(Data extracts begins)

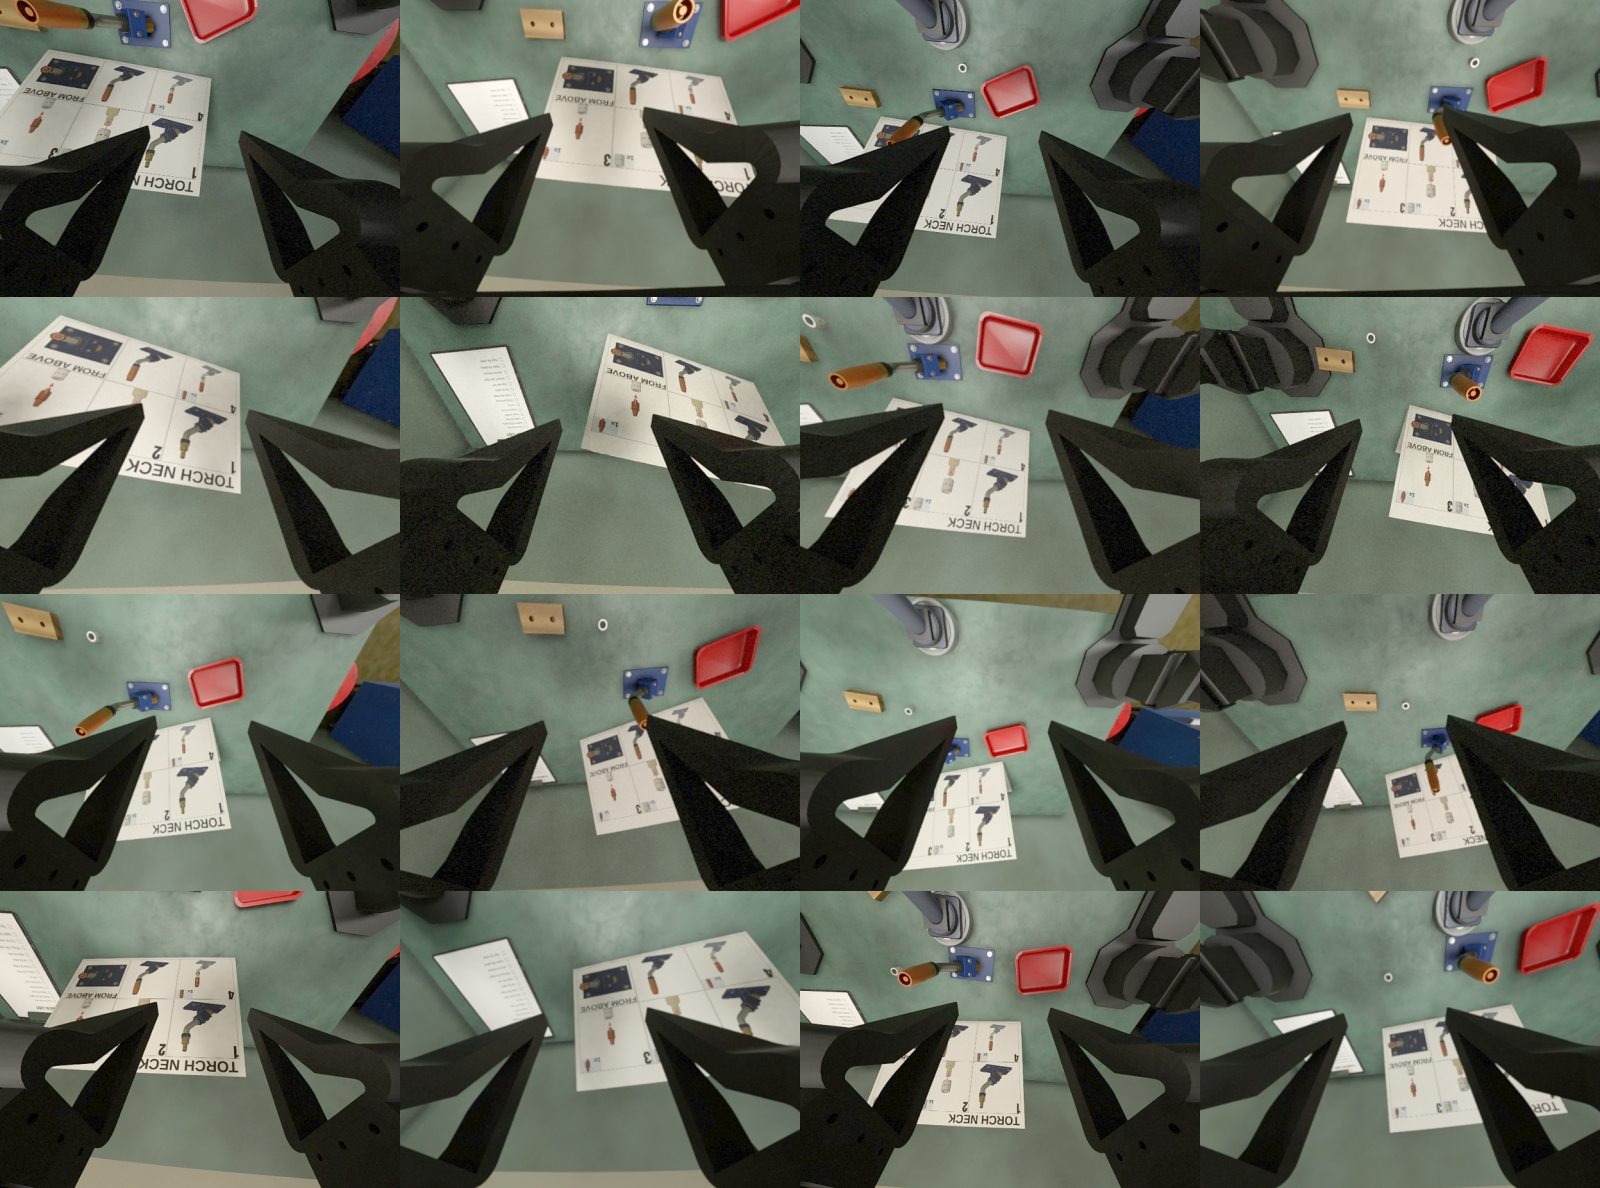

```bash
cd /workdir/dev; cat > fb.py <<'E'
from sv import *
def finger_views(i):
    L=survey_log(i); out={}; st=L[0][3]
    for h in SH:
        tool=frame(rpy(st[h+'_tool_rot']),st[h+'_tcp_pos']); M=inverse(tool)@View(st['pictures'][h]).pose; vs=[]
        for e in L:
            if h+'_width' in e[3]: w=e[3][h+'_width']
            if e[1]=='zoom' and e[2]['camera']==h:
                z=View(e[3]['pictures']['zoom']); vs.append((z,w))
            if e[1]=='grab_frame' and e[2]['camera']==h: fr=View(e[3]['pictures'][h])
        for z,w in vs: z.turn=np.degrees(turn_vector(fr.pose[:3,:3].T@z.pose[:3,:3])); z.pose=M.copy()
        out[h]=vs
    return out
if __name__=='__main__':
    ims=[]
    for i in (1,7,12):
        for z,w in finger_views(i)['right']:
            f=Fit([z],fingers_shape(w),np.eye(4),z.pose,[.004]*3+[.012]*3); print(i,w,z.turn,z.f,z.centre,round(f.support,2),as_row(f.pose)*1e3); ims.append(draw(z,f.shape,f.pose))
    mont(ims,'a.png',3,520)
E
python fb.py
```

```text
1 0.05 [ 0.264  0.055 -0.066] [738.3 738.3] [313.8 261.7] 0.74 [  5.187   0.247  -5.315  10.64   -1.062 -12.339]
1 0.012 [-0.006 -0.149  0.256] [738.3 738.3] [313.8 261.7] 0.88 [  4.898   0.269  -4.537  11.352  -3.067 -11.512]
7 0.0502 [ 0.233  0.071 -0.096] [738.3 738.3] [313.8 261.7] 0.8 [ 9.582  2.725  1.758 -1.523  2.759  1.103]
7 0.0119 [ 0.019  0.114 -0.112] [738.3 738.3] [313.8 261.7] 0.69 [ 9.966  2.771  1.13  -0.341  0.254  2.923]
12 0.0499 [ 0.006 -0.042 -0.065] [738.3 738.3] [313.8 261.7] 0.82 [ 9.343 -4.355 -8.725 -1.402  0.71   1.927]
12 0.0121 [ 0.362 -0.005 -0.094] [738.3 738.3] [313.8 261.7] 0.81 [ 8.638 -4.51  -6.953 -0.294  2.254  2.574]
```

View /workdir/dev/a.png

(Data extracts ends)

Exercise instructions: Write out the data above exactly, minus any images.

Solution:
```bash
cd /workdir/dev; cat > fb.py <<'E'
from sv import *
def finger_views(i):
    L=survey_log(i); out={}; st=L[0][3]
    for h in SH:
        tool=frame(rpy(st[h+'_tool_rot']),st[h+'_tcp_pos']); M=inverse(tool)@View(st['pictures'][h]).pose; vs=[]
        for e in L:
            if h+'_width' in e[3]: w=e[3][h+'_width']
            if e[1]=='zoom' and e[2]['camera']==h:
                z=View(e[3]['pictures']['zoom']); vs.append((z,w))
            if e[1]=='grab_frame' and e[2]['camera']==h: fr=View(e[3]['pictures'][h])
        for z,w in vs: z.turn=np.degrees(turn_vector(fr.pose[:3,:3].T@z.pose[:3,:3])); z.pose=M.copy()
        out[h]=vs
    return out
if __name__=='__main__':
    ims=[]
    for i in (1,7,12):
        for z,w in finger_views(i)['right']:
            f=Fit([z],fingers_shape(w),np.eye(4),z.pose,[.004]*3+[.012]*3); print(i,w,z.turn,z.f,z.centre,round(f.support,2),as_row(f.pose)*1e3); ims.append(draw(z,f.shape,f.pose))
    mont(ims,'a.png',3,520)
E
python fb.py
```

```text
1 0.05 [ 0.264  0.055 -0.066] [738.3 738.3] [313.8 261.7] 0.74 [  5.187   0.247  -5.315  10.64   -1.062 -12.339]
1 0.012 [-0.006 -0.149  0.256] [738.3 738.3] [313.8 261.7] 0.88 [  4.898   0.269  -4.537  11.352  -3.067 -11.512]
7 0.0502 [ 0.233  0.071 -0.096] [738.3 738.3] [313.8 261.7] 0.8 [ 9.582  2.725  1.758 -1.523  2.759  1.103]
7 0.0119 [ 0.019  0.114 -0.112] [738.3 738.3] [313.8 261.7] 0.69 [ 9.966  2.771  1.13  -0.341  0.254  2.923]
12 0.0499 [ 0.006 -0.042 -0.065] [738.3 738.3] [313.8 261.7] 0.82 [ 9.343 -4.355 -8.725 -1.402  0.71   1.927]
12 0.0121 [ 0.362 -0.005 -0.094] [738.3 738.3] [313.8 261.7] 0.81 [ 8.638 -4.51  -6.953 -0.294  2.254  2.574]
```

View /workdir/dev/a.png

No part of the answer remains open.